Furthermore, proposals for the introduction of a new building and construction code for homes and structures in risk-prone areas, including wadis, seafronts or hillsides, have not been embraced yet. Neither have been calls for a review of construction materials used in such zones. “To the best of my knowledge, the construction code is yet to be completed by the concerned authorities,” the official lamented.
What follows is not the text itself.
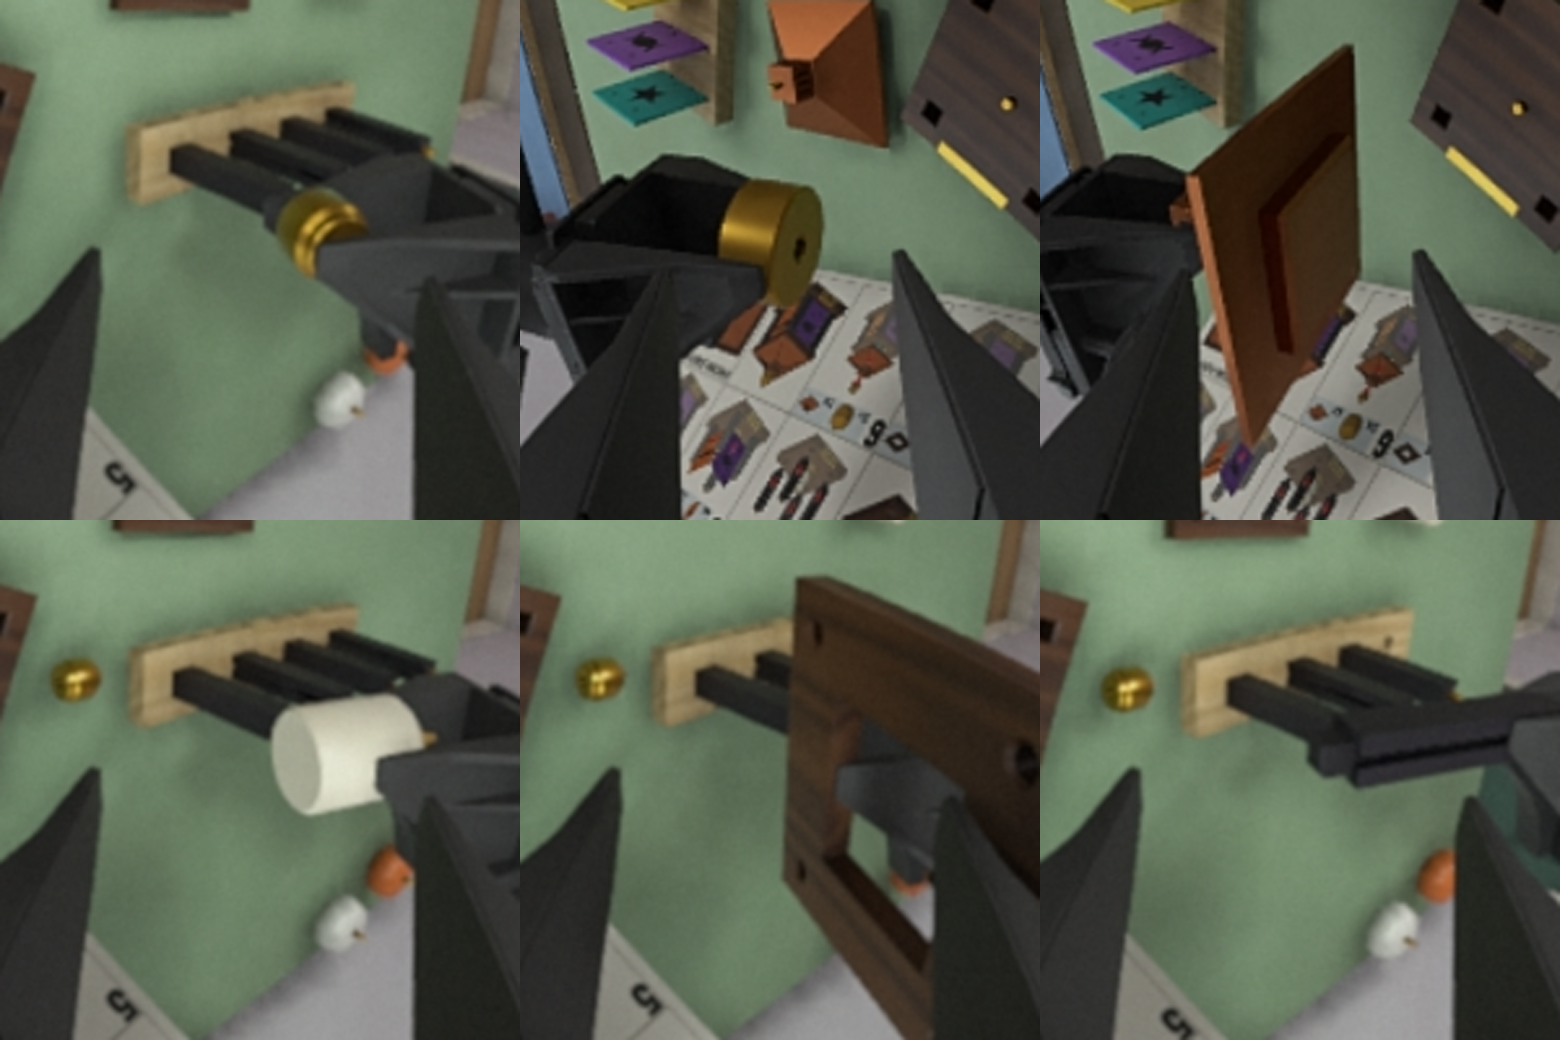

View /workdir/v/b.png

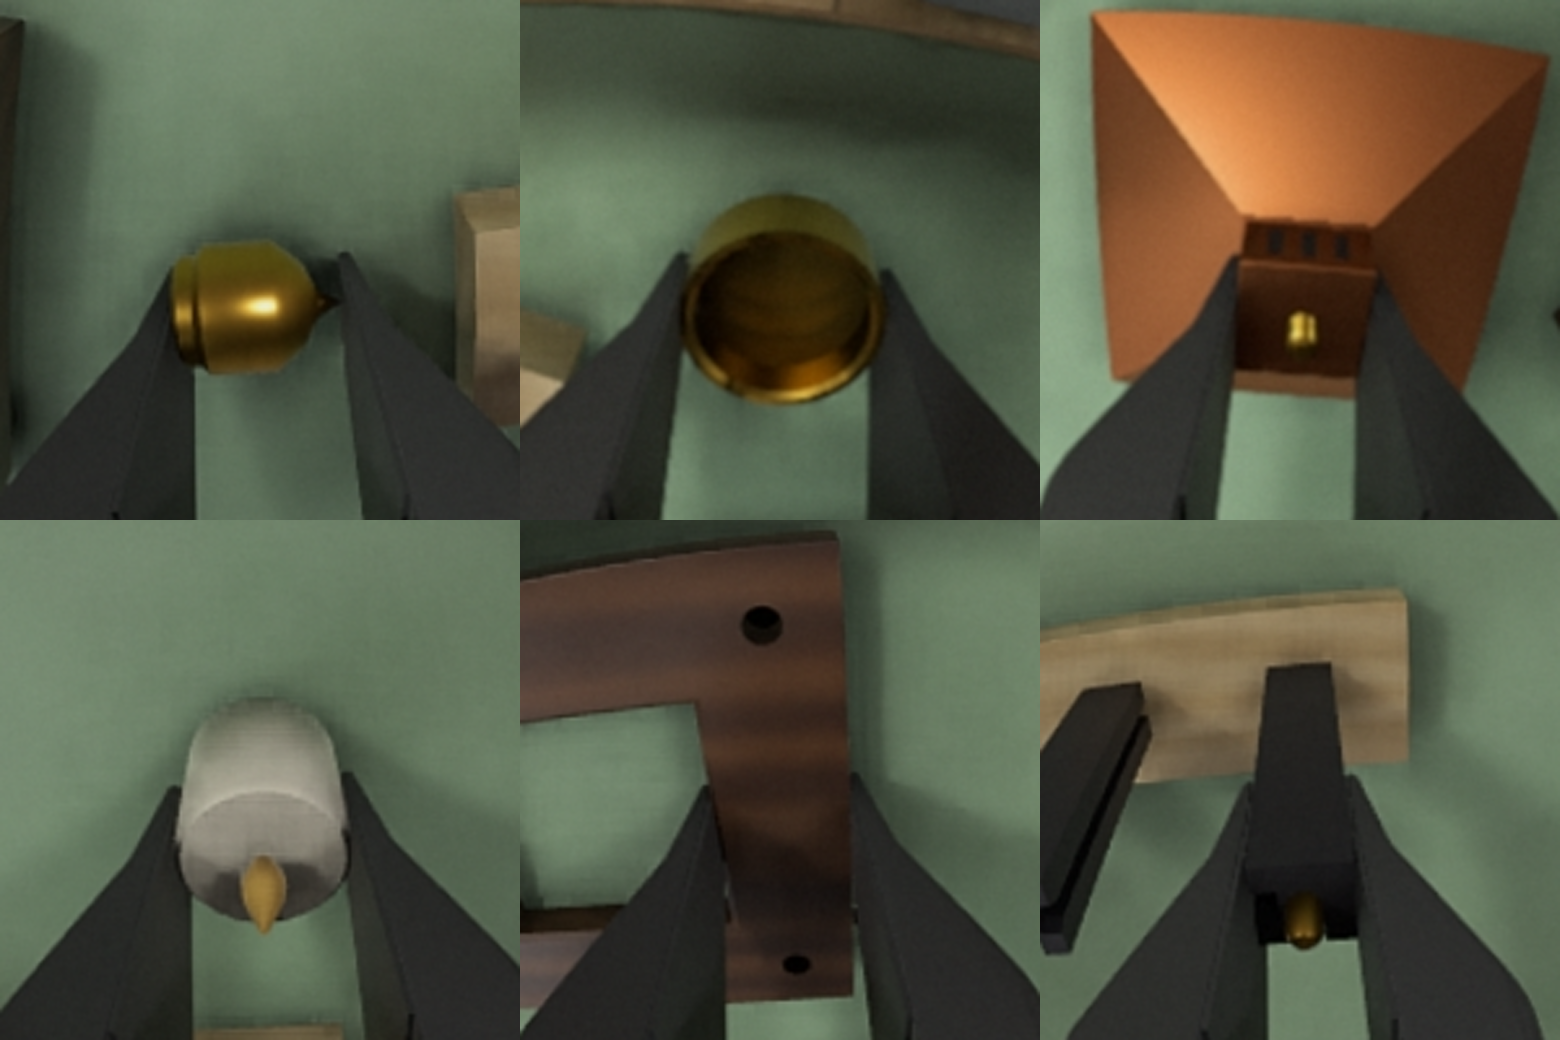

In response to the rising frequency of cyclones and adverse weather events, insurance underwriters began placing a greater emphasis on exposure related to storms, floods and tempests (STF). Surveys of property were mandated to assess risks. But due to “cutthroat competition” in the property insurance business, insurers failed to push through significant rate increases despite their rising exposure, said Al Jamalani.

The insurance sector, according to the official, has been beset by a number of structural shortcomings. For one, its gross written premiums have declined in recent years with many insurers currently saddled with an “unbalanced business portfolio”, which goes contrary to the Law of Large Numbers underpinning the insurance business.

Moreover, the sector has suffered declines in net retention ratios, capital, assets values, and technical reserves and provisions. Dividends distribution policies have fluctuated as well – symptoms that don’t bode well for the health of the industry, he said.

Legislative review

To help address these challenges, Al Jamalani has called for a review of relevant laws, as well as the reactivation of articles of the Insurance Law to help enhance insurance premium growth and the sector’s contribution to the GDP.

He also stressed the need for mergers and acquisitions (M&A) to help achieve economies of scale. Additionally, sustainable dividends policies will help enhance asset values and stability of share prices in the stock market, he stated.

“Clearly, there are huge challenges facing the insurance industry today, but addressing them will not be possible without an overhaul of the procedures, practices and amendments in the law, along with the reactivation of key articles in the Insurance Companies Law. Therein lies answers to questions about compensating victims of Cyclone Shaheen and tackling uninsured losses as well,” he added.